In November 1995 I was living in Washington, DC, in my first apartment. I'd moved out of a group house with my friends a couple months earlier. I wanted a dog but knew I could never handle one with my lifestyle. So I'd "settle" for a cat.

I visualized myself curling up with a tabby kitten. And when I went to the New York Avenue branch of the Washington (DC) Humane Society, that's exactly what I picked: a tiny tabby with big eyes, tiny white paws and a clumsy gate. I filled out the paperwork and paid the application fee. I dusted and scrubbed my small apartment for the in-home interview so I'd pass inspection. When the adoption officer visited, she gave me a warm smile. My kitten was on the way, she said.

I was devastated when she called the next day to say the kitten had gone to another family. How would I ever find a cat as cute as that one? The woman invited me down again: plenty of abandoned, lonely cats here, she said. She was sure I'd find one I liked.

The shelter was a pretty depressing place. The cats sat in rows and stacks of cages, some alone and some in pairs. I saw newborn kittens and very old cats. Some had been there for weeks, and I learned they might not be there much longer. I remembered a few cats from my first visit, including a white cat with one eye. I also remembered a funny-looking black cat that hadn't been of much interest to me.

"Kitty," a 10-month old black cat, was a victim of neglect. His former owners had put on his flea collar so tightly it had grown into his skin. After Kitty was removed from his home, the shelter surgically removed his collar. He had been in the shelter for almost three months; I was told the Humane Society would not adopt out black cats before Halloween. Kitty had enormous black and yellow eyes. Unlike many of the other cats, when I went to his cage he sat up and looked me square in the eye. He had an inordinately large head, and when he sat far enough away and moved his head around, he resembled a bobblehead doll. I noticed he also had pretty big paws, so I figured he might turn out big.
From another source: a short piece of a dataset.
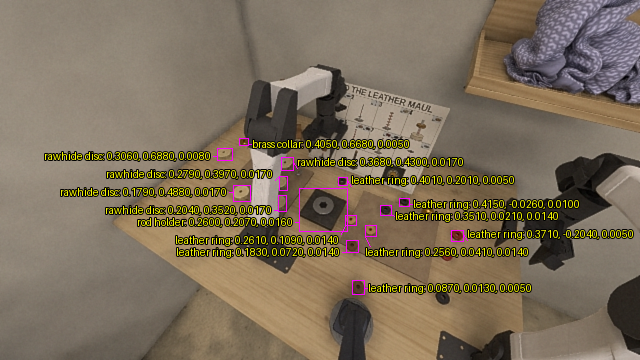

I was reticent to adopt a black cat. I thought a black cat might bring bad luck or, at the least, mess up my apartment with his black hair. But Kitty kept staring at me, and every time I visited I was a little more charmed. Then one day the woman at the shelter asked if I'd like to pet him. She opened the cage. When I awkwardly put out my hands—I had no clue how to hold a cat!—Kitty jumped into my arms. He put a giant paw on either side of my neck, like he was hugging a long lost friend, and started to purr. Deeply, evenly, with strong conviction. I felt my heart fill with warmth, and the longer he purred, the warmer I felt. I was hooked.